To Each His Own: Why the Petition Process Could Get Messy for Republicans

  • 4 Comments
  • by: Colorado Pols
Jack Graham may have been one of the last GOP candidates in the Senate race, but he was the first to submit signatures for ballot access.
Jack Graham may have been one of the last GOP candidates in the Senate race, but he was the first to submit signatures for ballot access.

The list of candidates seeking the Republican nomination for U.S. Senate was, at one time, as many as 13-names deep. This is a completely absurd number, of course, but the odds of 13 names making it onto a Primary ballot are about as likely as Florida Sen. Marco Rubio showing up for work on the Senate floor.
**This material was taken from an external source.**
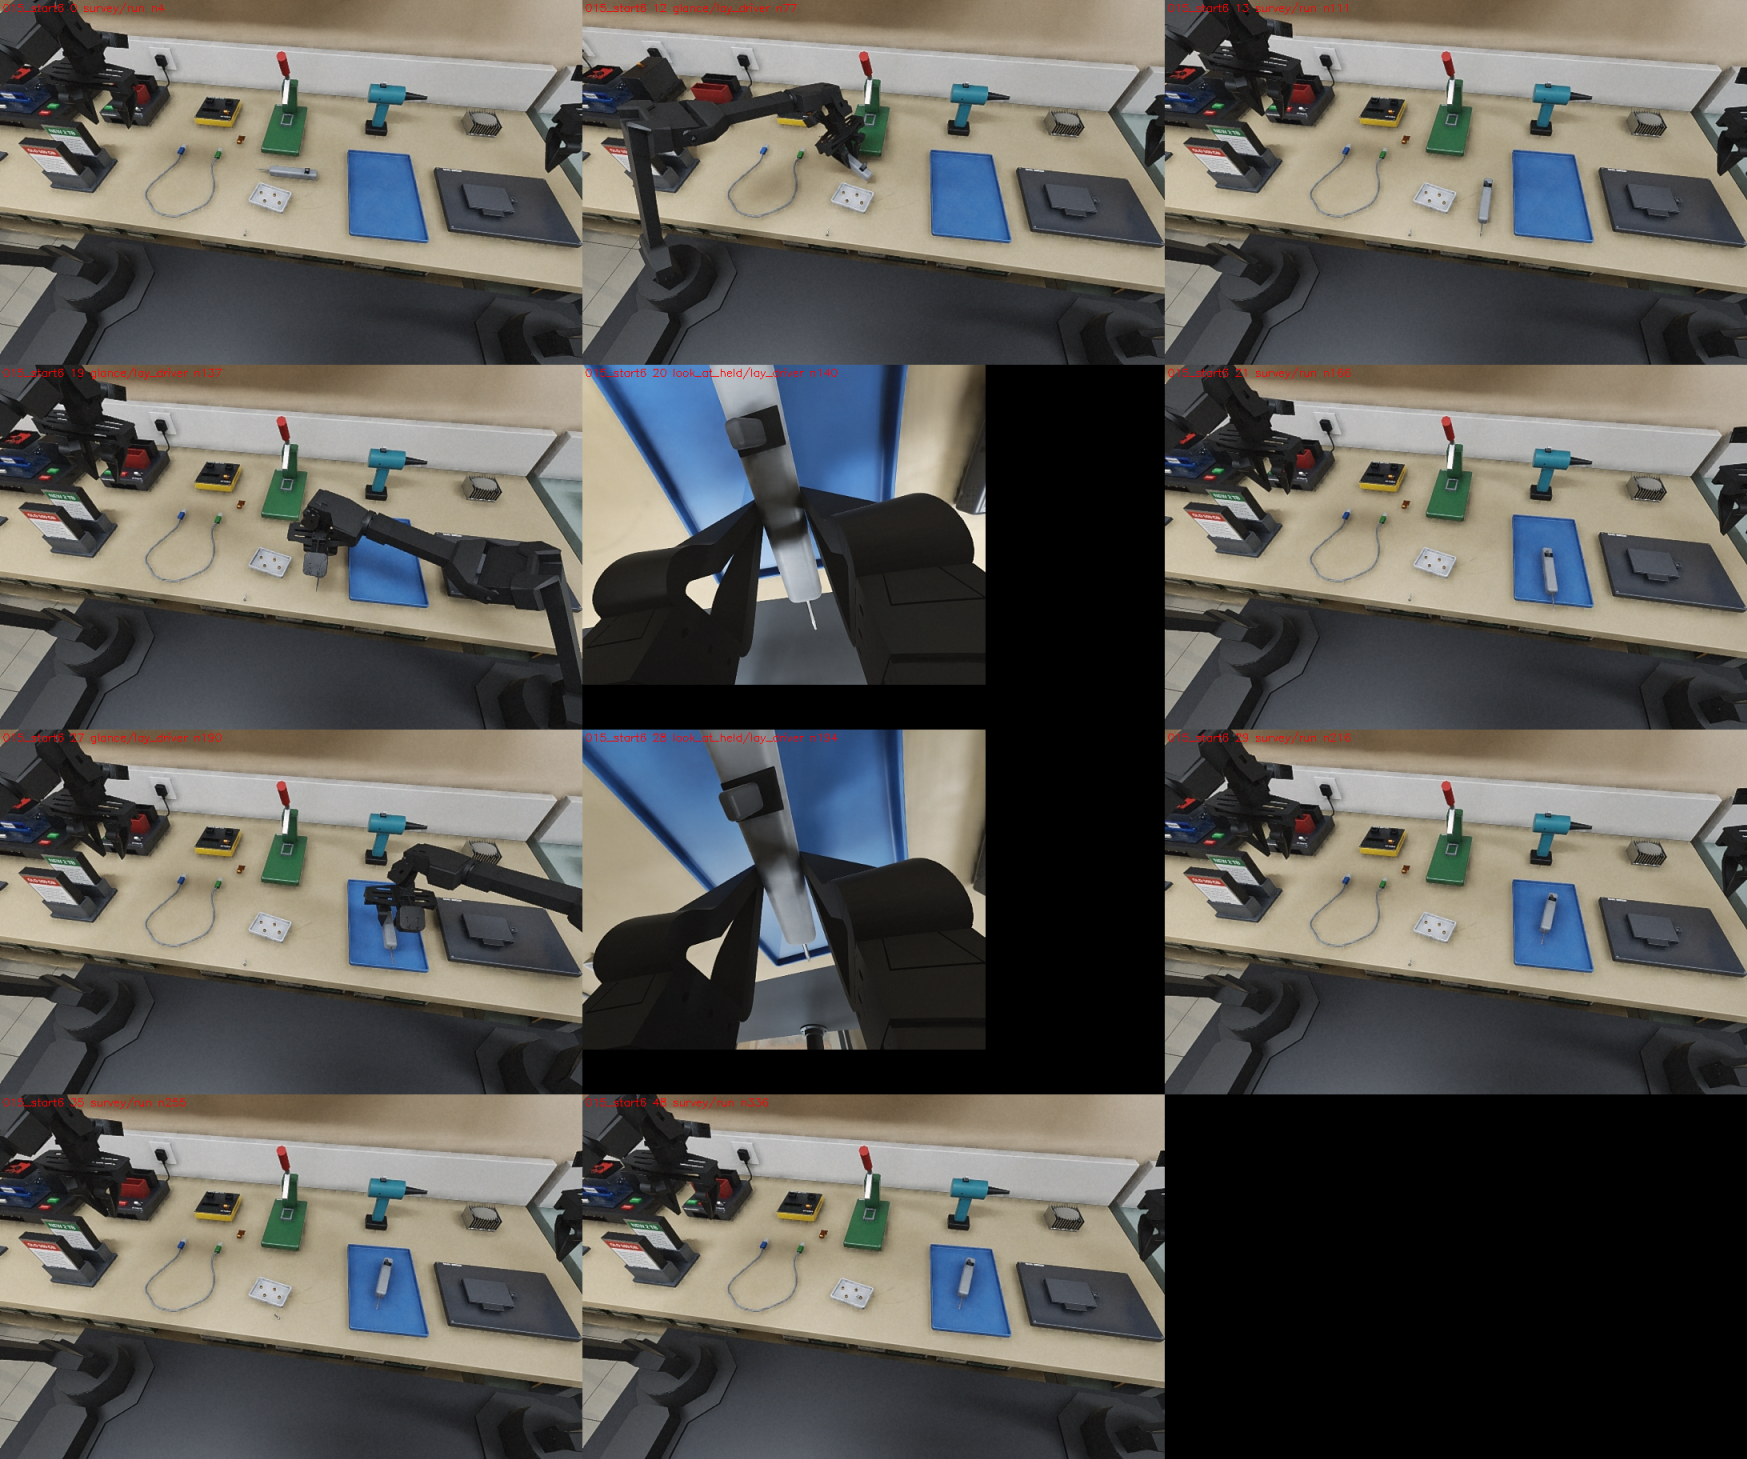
Monday (April 4) was the deadline to submit petition signatures for access to the Primary ballot, and four Republican candidates are making that attempt (Jack Graham, Jon Keyser, Robert Blaha, and Ryan Frazier). No more than three Republicans can make the ballot through the GOP State Assembly on Saturday (April 9); because a candidate must reach a minimum of 30% of the vote at the convention, it’s not mathematically possible for four candidates to sneak through. State Sen. Tim Neville is the odds-on favorite to capture the top ballot spot through the convention, with Darryl GlennPeg Littleton, and Jerry Natividad battling it out for second place.

All told, the June 28th Republican Primary ballot for U.S. Senate could contain as many as seven different names…or as few as three, depending on the viability of the signatures submitted by Graham, Keyser, Blaha, and Frazier. Graham was the first of the candidates to submit petitions to the Secretary of State’s office — his campaign claims to have turned in more than 20,000 signatures on March 28 — followed by Keyser, Blaha, and Frazier, in that order.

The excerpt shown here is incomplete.